Mary J. Blige Says Black Community ‘Will Be Stronger In The Future’ Despite Dying ‘At The Hands Of Police Or A KKK Man’
Mary J. Blige Says Black Community ‘Will Be Stronger In The Future’ Despite Dying ‘At The Hands Of Police Or A KKK Man’
Mary J. Blige has been going strong for nearly 30 years, but now she’s explained that it took her a while to realize the responsibility she has as a celebrity. She said during an interview with Garage that learning and embracing her star power was one of the biggest lessons she’s learned throughout the span of her iconic career.
“Responsibility for this whole platform you have. Okay, you’re a huge singer now. You have a responsibility to your fans, and it’s a huge responsibility that also comes with how you treat yourself and how you treat people. The reason why I know [this] really, really well is because the early part of my career, I didn’t understand the responsibility, and I would just go off on people for just messing with me.”
She continued:
“Once you hit that feeding frenzy and your songs are playing worldwide on a radio station, you are now responsible for the people that love you, and you have to respect them as much as you can. And if you can respect yourself and look at your job as a priority—this is a job now, okay?—and if a reporter asked the same dumb question over and over and over again, and here comes the other one that asks you the same dumb question over and over again, guess what? That’s their job. You have to respect that. That’s your responsibility, because what if they didn’t want to speak to you at all?”
She added that she has to intentionally not get bothered when paparazzi and reporters come her way.
“So I learned the hard way that I’m always working. I go outside right now, I go to SoHo right now, I’m working. So if somebody walks up to me, I can’t [think], ‘D***, here they come.’ Although when they come, you still have to figure out a way to remember, What if they wasn’t coming at all? What if they wasn’t thinking about you at all?”
“Like French Montana said, ‘If you ain’t got no haters, you ain’t popping.’ So that’s a part of the job too, to be able to weather that storm. So it’s really about responsibility for life itself, once you have been given such a huge platform. And you don’t have to do everything that people tell you to do, but you are responsible for people.”
Still, there’s a part of her that the public will never know. She went on to say:
“…The things that you don’t know, you will never know, and that’s what keeps me a mystery—although I’m a very outspoken person. So your biggest responsibility is you. When you give up all of you, it hurts people. People end up dead. Celebrities end up dead when they give up too much of them, and I love myself too much.”

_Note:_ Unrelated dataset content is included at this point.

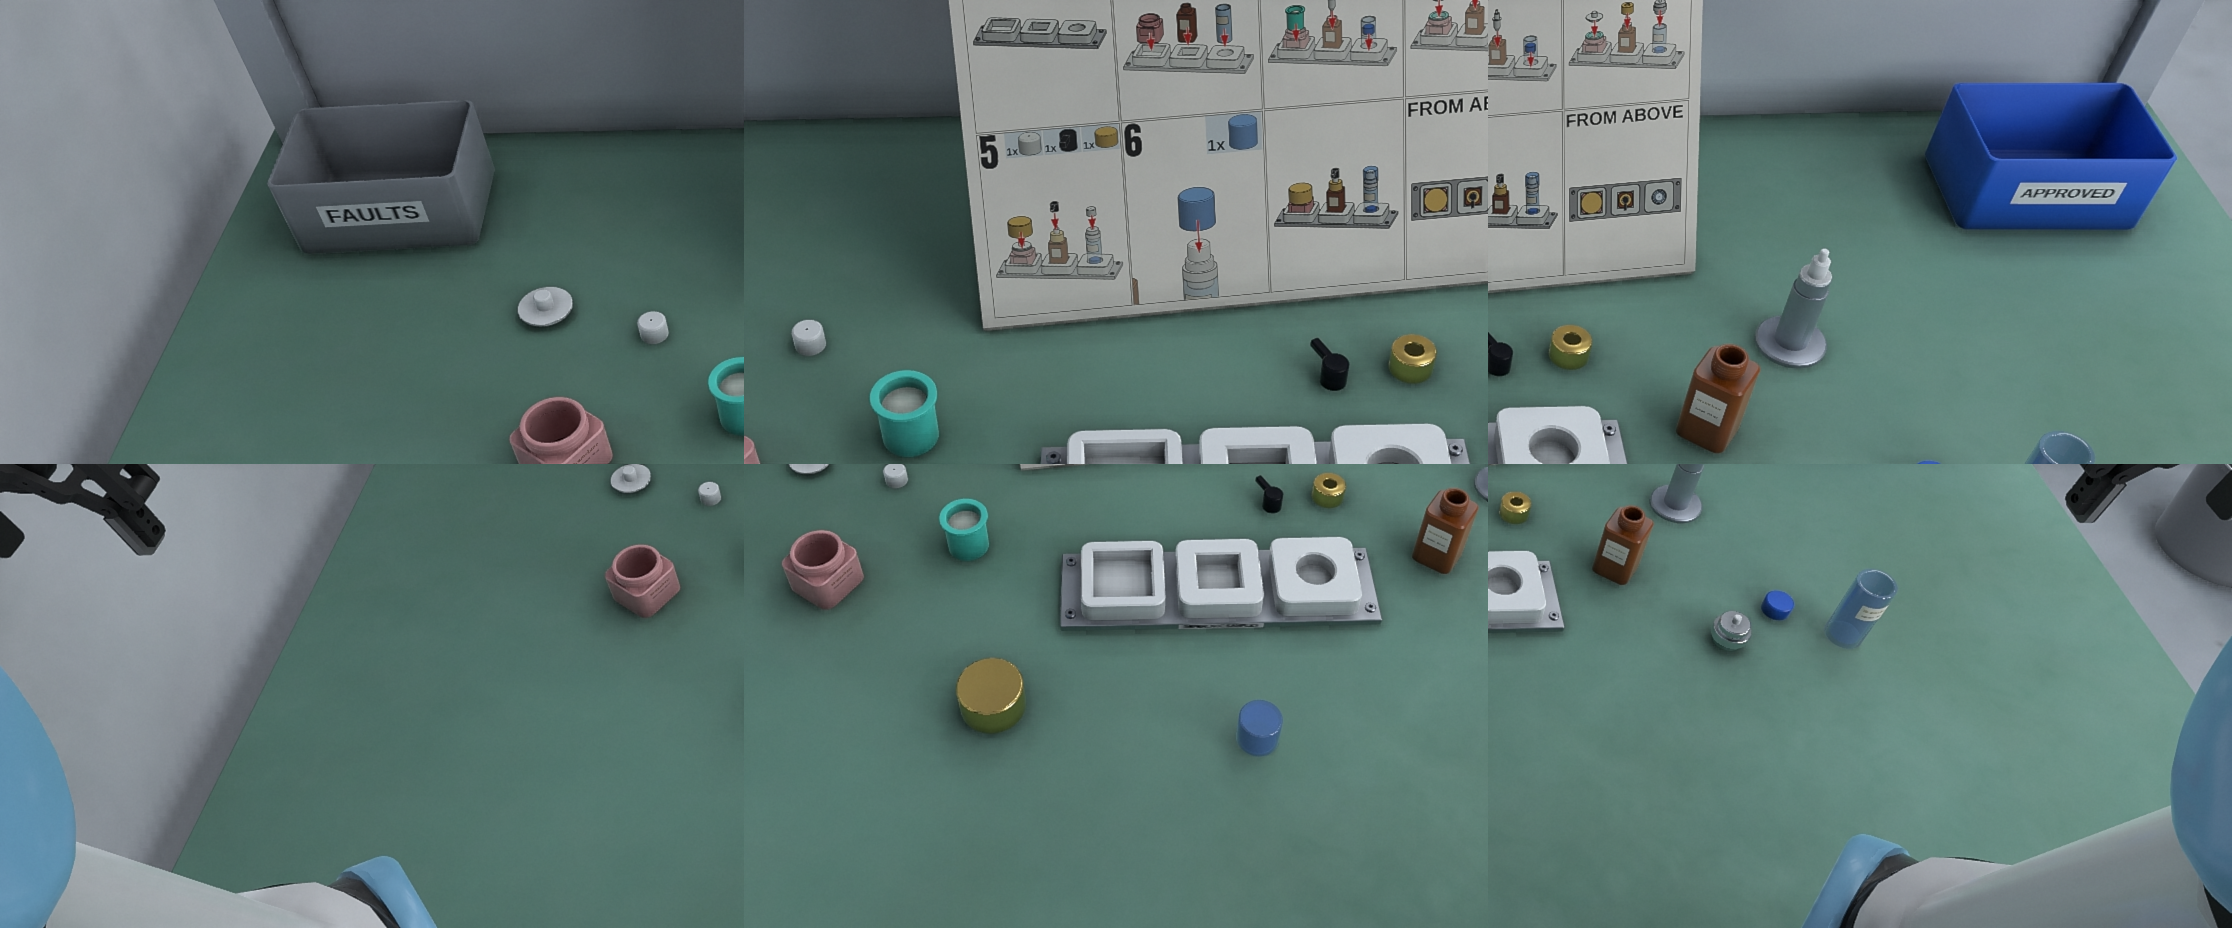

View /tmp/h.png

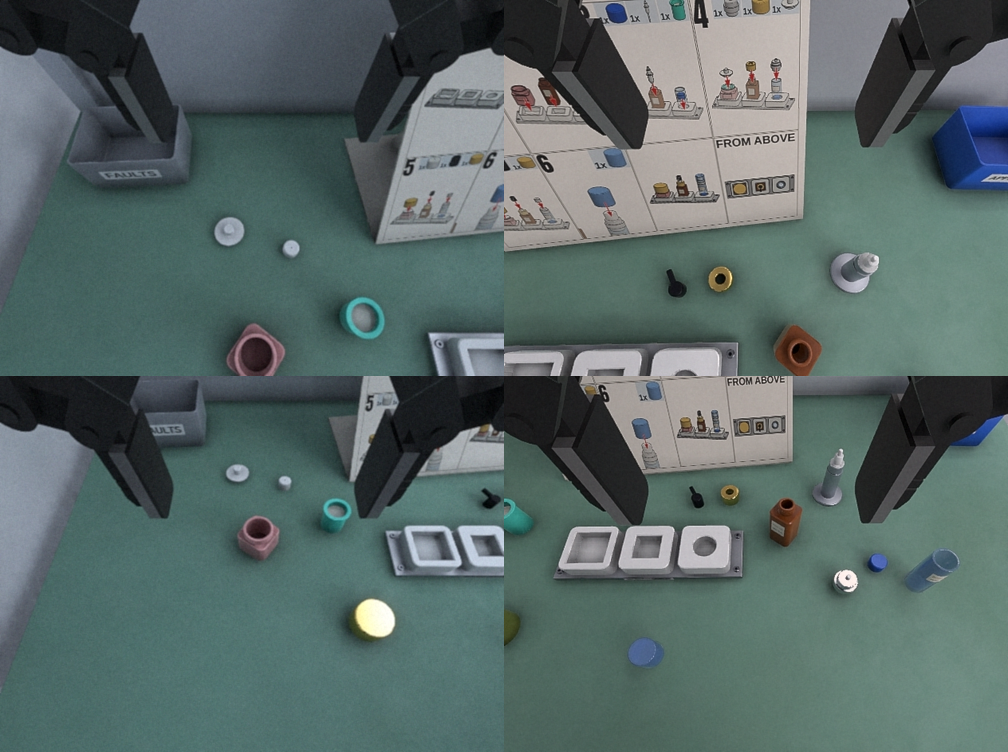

The new “Power” star also spoke on the recent uprising of the Black Lives Matter movement and explained:
“It’s serious right now, and there is some change being made because we have been making the change. But there’s other things; there are other people that are not making the change. So I think as long as we continue to stand up for what we believe in, stand up for each other, stand up for our rights, at some point… The dream was to be treated equally, because we have to live on this Earth with everyone else.”
She described her ideal future and said:
“I guess the future would be for everyone to be treated as an equal. For Black people to be treated like people, and not animals and being slaughtered. Every time you look around, one of us is dying at the hands of a policeman, or just a regular Ku Klux Klan man as he’s walking down the street. I don’t have the politically correct answer, because I just don’t. I just see it as: We’ll be stronger. We’ll be stronger in the future, because we’re already strong people. We’ll be much wiser.”